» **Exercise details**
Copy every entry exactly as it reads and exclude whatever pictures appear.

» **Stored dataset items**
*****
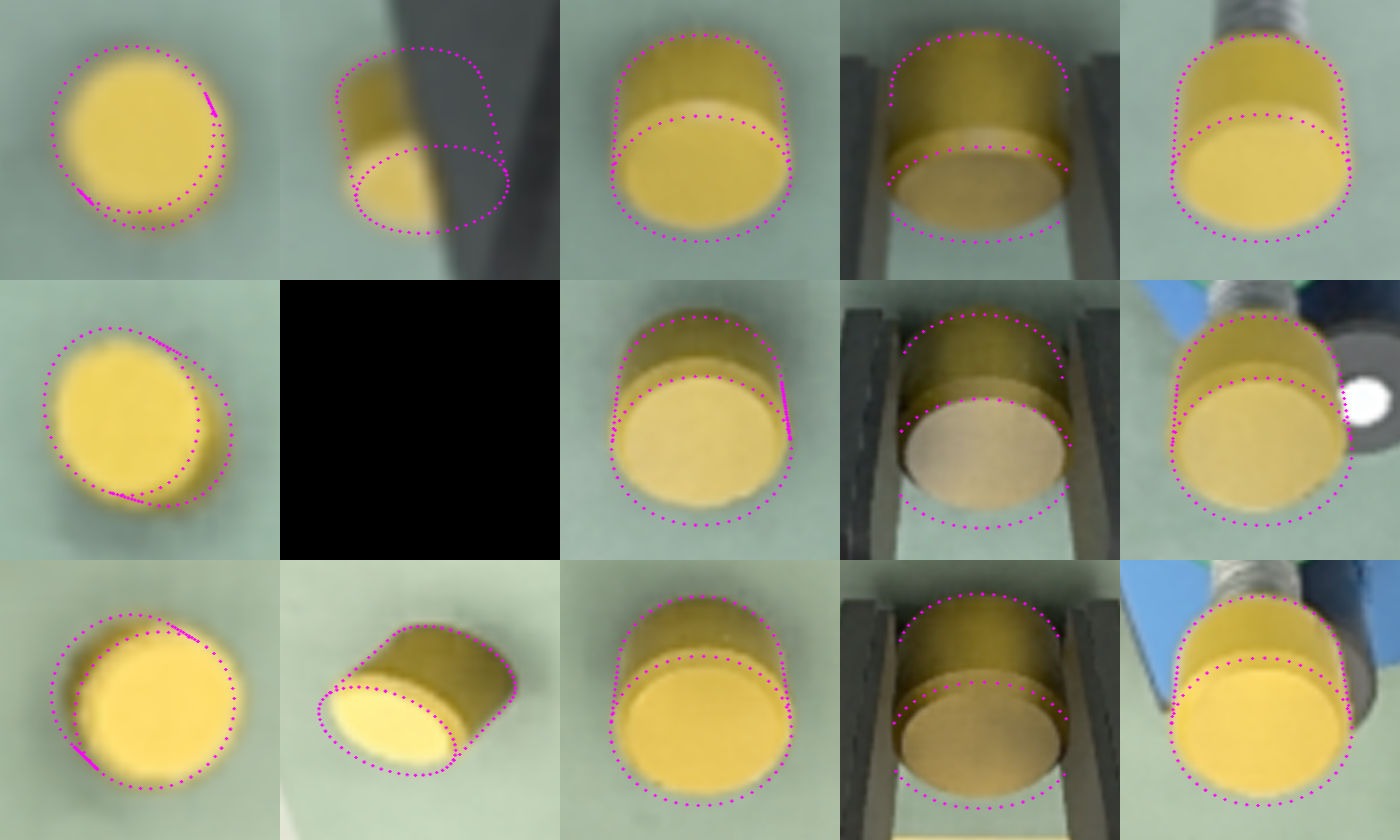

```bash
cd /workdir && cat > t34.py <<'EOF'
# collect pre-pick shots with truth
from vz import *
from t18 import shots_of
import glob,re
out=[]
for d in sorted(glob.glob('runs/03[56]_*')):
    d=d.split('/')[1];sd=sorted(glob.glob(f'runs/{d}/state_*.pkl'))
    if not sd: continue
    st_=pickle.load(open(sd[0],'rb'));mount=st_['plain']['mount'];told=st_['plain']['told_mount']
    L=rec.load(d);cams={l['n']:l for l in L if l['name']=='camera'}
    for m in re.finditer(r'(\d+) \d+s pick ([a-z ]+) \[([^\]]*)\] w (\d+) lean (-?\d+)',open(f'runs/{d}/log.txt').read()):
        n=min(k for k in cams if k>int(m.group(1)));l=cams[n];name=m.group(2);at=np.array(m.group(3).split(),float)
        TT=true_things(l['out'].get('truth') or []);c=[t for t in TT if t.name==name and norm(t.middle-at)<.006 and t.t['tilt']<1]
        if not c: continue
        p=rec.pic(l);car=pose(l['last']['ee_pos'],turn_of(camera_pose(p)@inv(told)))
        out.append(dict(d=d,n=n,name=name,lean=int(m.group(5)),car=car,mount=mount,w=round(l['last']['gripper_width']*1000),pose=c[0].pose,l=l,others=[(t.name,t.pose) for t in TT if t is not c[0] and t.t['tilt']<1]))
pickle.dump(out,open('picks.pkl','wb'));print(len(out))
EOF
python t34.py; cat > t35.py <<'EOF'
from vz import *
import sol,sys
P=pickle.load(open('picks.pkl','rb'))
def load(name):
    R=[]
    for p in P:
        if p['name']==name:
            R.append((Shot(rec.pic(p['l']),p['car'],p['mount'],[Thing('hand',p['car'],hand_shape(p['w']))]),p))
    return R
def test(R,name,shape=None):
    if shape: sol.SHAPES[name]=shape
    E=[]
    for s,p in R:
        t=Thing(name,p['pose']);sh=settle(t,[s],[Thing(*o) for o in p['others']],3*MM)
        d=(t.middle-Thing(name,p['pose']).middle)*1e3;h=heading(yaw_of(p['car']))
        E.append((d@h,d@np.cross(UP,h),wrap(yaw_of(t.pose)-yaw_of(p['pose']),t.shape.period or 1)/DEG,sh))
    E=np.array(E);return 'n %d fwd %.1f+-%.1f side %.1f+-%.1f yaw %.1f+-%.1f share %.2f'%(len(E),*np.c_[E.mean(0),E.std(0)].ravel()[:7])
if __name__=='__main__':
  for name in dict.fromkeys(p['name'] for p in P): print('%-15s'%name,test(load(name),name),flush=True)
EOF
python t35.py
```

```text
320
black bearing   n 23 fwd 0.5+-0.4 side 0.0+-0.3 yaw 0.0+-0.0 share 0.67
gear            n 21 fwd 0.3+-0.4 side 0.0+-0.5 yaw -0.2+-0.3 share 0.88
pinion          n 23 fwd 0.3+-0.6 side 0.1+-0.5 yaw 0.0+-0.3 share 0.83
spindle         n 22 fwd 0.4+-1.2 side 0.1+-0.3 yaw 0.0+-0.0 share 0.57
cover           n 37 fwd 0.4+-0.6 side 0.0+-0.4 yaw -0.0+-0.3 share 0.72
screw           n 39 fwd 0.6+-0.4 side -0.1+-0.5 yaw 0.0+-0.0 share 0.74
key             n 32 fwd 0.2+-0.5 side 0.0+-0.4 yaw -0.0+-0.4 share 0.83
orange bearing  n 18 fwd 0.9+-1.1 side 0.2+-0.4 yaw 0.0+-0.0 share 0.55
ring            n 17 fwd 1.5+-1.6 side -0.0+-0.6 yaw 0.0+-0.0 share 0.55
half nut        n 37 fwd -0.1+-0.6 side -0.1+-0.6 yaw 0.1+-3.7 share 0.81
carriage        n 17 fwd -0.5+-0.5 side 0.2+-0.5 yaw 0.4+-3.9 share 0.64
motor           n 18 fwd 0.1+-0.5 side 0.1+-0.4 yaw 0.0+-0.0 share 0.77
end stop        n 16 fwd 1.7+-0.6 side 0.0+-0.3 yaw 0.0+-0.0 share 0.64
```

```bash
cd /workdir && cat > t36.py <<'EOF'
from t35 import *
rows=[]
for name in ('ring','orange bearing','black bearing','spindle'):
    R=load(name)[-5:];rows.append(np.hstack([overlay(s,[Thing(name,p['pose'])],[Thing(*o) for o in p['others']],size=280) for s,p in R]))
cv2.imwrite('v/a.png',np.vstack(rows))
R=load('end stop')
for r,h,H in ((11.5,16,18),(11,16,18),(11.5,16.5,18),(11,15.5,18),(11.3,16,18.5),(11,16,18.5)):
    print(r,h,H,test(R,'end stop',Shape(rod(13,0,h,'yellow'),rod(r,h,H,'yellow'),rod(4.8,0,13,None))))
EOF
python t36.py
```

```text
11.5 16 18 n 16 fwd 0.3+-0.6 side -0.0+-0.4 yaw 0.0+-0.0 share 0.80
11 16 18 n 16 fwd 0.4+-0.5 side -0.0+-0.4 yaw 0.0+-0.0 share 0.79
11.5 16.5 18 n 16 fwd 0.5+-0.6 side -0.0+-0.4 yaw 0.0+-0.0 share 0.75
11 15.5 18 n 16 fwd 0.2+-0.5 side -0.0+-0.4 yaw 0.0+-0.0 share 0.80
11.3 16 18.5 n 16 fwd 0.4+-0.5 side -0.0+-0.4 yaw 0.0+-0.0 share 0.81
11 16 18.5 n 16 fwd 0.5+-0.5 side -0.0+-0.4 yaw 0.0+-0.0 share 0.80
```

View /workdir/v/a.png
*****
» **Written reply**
```bash
cd /workdir && cat > t34.py <<'EOF'
# collect pre-pick shots with truth
from vz import *
from t18 import shots_of
import glob,re
out=[]
for d in sorted(glob.glob('runs/03[56]_*')):
    d=d.split('/')[1];sd=sorted(glob.glob(f'runs/{d}/state_*.pkl'))
    if not sd: continue
    st_=pickle.load(open(sd[0],'rb'));mount=st_['plain']['mount'];told=st_['plain']['told_mount']
    L=rec.load(d);cams={l['n']:l for l in L if l['name']=='camera'}
    for m in re.finditer(r'(\d+) \d+s pick ([a-z ]+) \[([^\]]*)\] w (\d+) lean (-?\d+)',open(f'runs/{d}/log.txt').read()):
        n=min(k for k in cams if k>int(m.group(1)));l=cams[n];name=m.group(2);at=np.array(m.group(3).split(),float)
        TT=true_things(l['out'].get('truth') or []);c=[t for t in TT if t.name==name and norm(t.middle-at)<.006 and t.t['tilt']<1]
        if not c: continue
        p=rec.pic(l);car=pose(l['last']['ee_pos'],turn_of(camera_pose(p)@inv(told)))
        out.append(dict(d=d,n=n,name=name,lean=int(m.group(5)),car=car,mount=mount,w=round(l['last']['gripper_width']*1000),pose=c[0].pose,l=l,others=[(t.name,t.pose) for t in TT if t is not c[0] and t.t['tilt']<1]))
pickle.dump(out,open('picks.pkl','wb'));print(len(out))
EOF
python t34.py; cat > t35.py <<'EOF'
from vz import *
import sol,sys
P=pickle.load(open('picks.pkl','rb'))
def load(name):
    R=[]
    for p in P:
        if p['name']==name:
            R.append((Shot(rec.pic(p['l']),p['car'],p['mount'],[Thing('hand',p['car'],hand_shape(p['w']))]),p))
    return R
def test(R,name,shape=None):
    if shape: sol.SHAPES[name]=shape
    E=[]
    for s,p in R:
        t=Thing(name,p['pose']);sh=settle(t,[s],[Thing(*o) for o in p['others']],3*MM)
        d=(t.middle-Thing(name,p['pose']).middle)*1e3;h=heading(yaw_of(p['car']))
        E.append((d@h,d@np.cross(UP,h),wrap(yaw_of(t.pose)-yaw_of(p['pose']),t.shape.period or 1)/DEG,sh))
    E=np.array(E);return 'n %d fwd %.1f+-%.1f side %.1f+-%.1f yaw %.1f+-%.1f share %.2f'%(len(E),*np.c_[E.mean(0),E.std(0)].ravel()[:7])
if __name__=='__main__':
  for name in dict.fromkeys(p['name'] for p in P): print('%-15s'%name,test(load(name),name),flush=True)
EOF
python t35.py
```

```text
320
black bearing   n 23 fwd 0.5+-0.4 side 0.0+-0.3 yaw 0.0+-0.0 share 0.67
gear            n 21 fwd 0.3+-0.4 side 0.0+-0.5 yaw -0.2+-0.3 share 0.88
pinion          n 23 fwd 0.3+-0.6 side 0.1+-0.5 yaw 0.0+-0.3 share 0.83
spindle         n 22 fwd 0.4+-1.2 side 0.1+-0.3 yaw 0.0+-0.0 share 0.57
cover           n 37 fwd 0.4+-0.6 side 0.0+-0.4 yaw -0.0+-0.3 share 0.72
screw           n 39 fwd 0.6+-0.4 side -0.1+-0.5 yaw 0.0+-0.0 share 0.74
key             n 32 fwd 0.2+-0.5 side 0.0+-0.4 yaw -0.0+-0.4 share 0.83
orange bearing  n 18 fwd 0.9+-1.1 side 0.2+-0.4 yaw 0.0+-0.0 share 0.55
ring            n 17 fwd 1.5+-1.6 side -0.0+-0.6 yaw 0.0+-0.0 share 0.55
half nut        n 37 fwd -0.1+-0.6 side -0.1+-0.6 yaw 0.1+-3.7 share 0.81
carriage        n 17 fwd -0.5+-0.5 side 0.2+-0.5 yaw 0.4+-3.9 share 0.64
motor           n 18 fwd 0.1+-0.5 side 0.1+-0.4 yaw 0.0+-0.0 share 0.77
end stop        n 16 fwd 1.7+-0.6 side 0.0+-0.3 yaw 0.0+-0.0 share 0.64
```

```bash
cd /workdir && cat > t36.py <<'EOF'
from t35 import *
rows=[]
for name in ('ring','orange bearing','black bearing','spindle'):
    R=load(name)[-5:];rows.append(np.hstack([overlay(s,[Thing(name,p['pose'])],[Thing(*o) for o in p['others']],size=280) for s,p in R]))
cv2.imwrite('v/a.png',np.vstack(rows))
R=load('end stop')
for r,h,H in ((11.5,16,18),(11,16,18),(11.5,16.5,18),(11,15.5,18),(11.3,16,18.5),(11,16,18.5)):
    print(r,h,H,test(R,'end stop',Shape(rod(13,0,h,'yellow'),rod(r,h,H,'yellow'),rod(4.8,0,13,None))))
EOF
python t36.py
```

```text
11.5 16 18 n 16 fwd 0.3+-0.6 side -0.0+-0.4 yaw 0.0+-0.0 share 0.80
11 16 18 n 16 fwd 0.4+-0.5 side -0.0+-0.4 yaw 0.0+-0.0 share 0.79
11.5 16.5 18 n 16 fwd 0.5+-0.6 side -0.0+-0.4 yaw 0.0+-0.0 share 0.75
11 15.5 18 n 16 fwd 0.2+-0.5 side -0.0+-0.4 yaw 0.0+-0.0 share 0.80
11.3 16 18.5 n 16 fwd 0.4+-0.5 side -0.0+-0.4 yaw 0.0+-0.0 share 0.81
11 16 18.5 n 16 fwd 0.5+-0.5 side -0.0+-0.4 yaw 0.0+-0.0 share 0.80
```

View /workdir/v/a.png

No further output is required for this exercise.